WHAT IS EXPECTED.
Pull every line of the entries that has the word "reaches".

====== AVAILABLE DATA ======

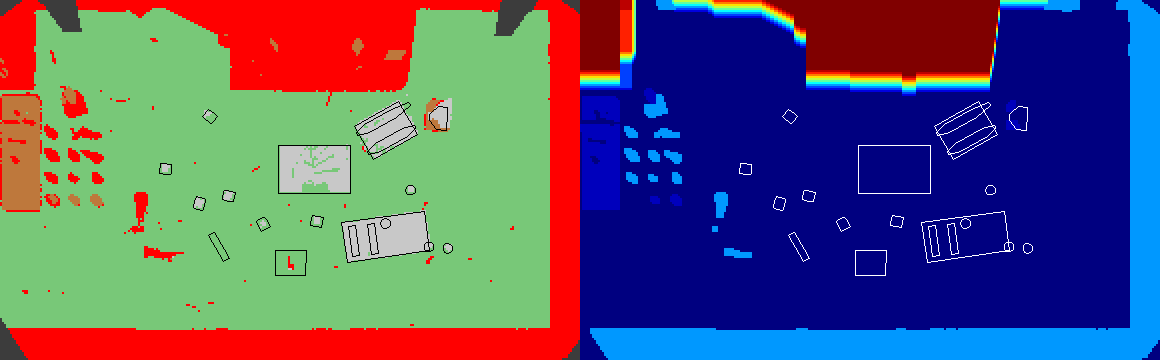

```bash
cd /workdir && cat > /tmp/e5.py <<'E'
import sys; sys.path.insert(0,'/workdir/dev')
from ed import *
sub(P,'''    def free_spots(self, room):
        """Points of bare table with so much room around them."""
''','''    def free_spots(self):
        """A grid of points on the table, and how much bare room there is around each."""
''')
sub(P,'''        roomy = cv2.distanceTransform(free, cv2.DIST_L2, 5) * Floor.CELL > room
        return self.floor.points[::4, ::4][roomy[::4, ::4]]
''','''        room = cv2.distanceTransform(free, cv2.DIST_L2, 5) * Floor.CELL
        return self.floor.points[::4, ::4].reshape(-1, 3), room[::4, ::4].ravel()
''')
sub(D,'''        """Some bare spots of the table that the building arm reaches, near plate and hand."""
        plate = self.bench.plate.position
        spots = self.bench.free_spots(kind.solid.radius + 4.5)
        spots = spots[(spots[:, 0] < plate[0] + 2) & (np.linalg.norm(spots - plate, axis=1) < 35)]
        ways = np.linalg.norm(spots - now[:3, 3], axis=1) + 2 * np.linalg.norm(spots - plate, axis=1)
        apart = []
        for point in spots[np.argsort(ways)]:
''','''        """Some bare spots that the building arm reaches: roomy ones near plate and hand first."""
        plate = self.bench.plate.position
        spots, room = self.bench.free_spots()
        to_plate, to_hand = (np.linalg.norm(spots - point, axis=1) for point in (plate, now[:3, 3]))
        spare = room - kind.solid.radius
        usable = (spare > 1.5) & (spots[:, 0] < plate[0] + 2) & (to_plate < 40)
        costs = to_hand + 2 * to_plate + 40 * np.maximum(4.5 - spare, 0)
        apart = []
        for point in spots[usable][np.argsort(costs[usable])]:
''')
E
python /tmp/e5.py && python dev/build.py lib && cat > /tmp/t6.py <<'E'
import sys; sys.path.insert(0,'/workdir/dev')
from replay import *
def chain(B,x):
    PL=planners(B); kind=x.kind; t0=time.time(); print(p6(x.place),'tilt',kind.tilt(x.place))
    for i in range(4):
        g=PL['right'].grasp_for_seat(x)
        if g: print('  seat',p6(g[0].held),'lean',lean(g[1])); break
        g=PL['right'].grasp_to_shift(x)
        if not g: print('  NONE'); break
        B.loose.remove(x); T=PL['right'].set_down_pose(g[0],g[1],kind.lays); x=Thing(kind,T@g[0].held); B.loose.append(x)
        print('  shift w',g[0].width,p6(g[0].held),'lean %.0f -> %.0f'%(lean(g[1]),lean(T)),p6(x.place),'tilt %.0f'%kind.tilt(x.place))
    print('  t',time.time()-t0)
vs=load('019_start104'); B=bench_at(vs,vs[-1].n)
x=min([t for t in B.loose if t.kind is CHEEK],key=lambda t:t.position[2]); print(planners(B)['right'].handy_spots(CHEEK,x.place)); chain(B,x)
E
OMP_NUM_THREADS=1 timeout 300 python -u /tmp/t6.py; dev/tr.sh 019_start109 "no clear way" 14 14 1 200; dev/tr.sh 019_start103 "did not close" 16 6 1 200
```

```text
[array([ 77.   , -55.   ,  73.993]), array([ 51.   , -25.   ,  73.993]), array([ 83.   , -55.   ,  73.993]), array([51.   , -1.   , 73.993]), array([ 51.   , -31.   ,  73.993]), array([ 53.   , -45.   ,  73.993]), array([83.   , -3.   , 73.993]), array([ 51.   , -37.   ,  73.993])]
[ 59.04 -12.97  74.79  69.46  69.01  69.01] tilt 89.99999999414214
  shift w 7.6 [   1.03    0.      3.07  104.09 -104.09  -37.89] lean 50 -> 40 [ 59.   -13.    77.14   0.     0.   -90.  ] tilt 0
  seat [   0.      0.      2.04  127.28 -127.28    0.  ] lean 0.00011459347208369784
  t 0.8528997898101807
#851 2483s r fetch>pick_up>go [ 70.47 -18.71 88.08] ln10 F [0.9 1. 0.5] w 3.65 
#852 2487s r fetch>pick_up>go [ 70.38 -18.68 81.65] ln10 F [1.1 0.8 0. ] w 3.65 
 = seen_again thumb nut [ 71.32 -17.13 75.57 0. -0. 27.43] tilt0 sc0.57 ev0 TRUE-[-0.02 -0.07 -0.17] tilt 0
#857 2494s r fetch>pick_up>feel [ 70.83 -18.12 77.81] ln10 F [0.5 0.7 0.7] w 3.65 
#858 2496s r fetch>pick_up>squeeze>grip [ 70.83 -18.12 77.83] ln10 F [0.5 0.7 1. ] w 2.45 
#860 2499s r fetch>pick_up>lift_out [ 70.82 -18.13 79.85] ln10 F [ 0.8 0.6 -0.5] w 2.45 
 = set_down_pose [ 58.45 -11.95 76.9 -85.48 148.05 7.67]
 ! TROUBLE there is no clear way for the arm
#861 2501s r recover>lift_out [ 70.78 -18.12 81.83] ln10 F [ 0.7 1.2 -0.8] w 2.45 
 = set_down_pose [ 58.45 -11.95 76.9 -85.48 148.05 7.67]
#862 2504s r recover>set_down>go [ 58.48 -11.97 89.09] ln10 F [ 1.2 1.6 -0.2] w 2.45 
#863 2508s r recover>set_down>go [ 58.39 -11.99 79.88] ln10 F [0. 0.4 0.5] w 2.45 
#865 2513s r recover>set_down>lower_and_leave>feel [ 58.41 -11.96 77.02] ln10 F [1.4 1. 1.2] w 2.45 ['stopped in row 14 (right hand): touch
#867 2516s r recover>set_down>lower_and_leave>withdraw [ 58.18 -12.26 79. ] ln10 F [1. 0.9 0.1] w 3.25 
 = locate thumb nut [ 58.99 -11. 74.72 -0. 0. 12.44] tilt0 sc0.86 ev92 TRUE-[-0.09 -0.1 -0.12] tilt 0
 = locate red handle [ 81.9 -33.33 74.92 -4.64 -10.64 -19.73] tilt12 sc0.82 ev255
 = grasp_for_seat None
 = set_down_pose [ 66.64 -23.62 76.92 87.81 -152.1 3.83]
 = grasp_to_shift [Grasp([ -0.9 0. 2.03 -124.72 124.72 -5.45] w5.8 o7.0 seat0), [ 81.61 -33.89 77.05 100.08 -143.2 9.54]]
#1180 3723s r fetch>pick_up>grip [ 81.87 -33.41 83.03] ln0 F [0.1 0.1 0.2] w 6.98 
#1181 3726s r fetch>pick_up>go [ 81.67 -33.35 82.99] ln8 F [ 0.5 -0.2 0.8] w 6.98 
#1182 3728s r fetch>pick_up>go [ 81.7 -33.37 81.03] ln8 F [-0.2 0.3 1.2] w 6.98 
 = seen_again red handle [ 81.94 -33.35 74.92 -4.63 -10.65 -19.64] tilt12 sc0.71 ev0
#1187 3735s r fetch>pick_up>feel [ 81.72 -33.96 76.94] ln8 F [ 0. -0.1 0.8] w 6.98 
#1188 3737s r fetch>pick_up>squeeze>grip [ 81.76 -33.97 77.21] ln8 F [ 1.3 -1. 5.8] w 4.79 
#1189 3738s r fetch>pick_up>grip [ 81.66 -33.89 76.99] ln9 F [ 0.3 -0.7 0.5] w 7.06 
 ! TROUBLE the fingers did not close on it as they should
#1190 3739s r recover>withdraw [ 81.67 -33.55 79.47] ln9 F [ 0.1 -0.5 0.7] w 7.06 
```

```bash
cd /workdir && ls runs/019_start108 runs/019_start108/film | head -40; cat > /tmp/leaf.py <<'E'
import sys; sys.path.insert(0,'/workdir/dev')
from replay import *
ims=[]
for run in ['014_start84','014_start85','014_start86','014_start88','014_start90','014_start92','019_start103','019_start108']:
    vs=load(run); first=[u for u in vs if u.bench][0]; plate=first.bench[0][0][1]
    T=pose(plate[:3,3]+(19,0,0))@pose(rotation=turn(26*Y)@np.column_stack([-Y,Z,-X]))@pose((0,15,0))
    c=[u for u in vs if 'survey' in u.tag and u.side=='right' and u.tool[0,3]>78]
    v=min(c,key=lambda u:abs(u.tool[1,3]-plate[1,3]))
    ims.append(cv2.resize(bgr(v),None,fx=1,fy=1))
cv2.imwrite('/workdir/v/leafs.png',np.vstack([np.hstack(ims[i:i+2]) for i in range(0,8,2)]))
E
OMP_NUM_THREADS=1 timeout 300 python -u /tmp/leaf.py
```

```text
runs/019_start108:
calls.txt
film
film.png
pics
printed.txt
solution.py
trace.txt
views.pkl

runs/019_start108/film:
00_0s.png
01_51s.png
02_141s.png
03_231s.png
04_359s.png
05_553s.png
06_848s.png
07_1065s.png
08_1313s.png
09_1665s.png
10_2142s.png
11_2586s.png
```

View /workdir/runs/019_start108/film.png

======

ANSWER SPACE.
sub(D,'''        """Some bare spots of the table that the building arm reaches, near plate and hand."""
''','''        """Some bare spots that the building arm reaches: roomy ones near plate and hand first."""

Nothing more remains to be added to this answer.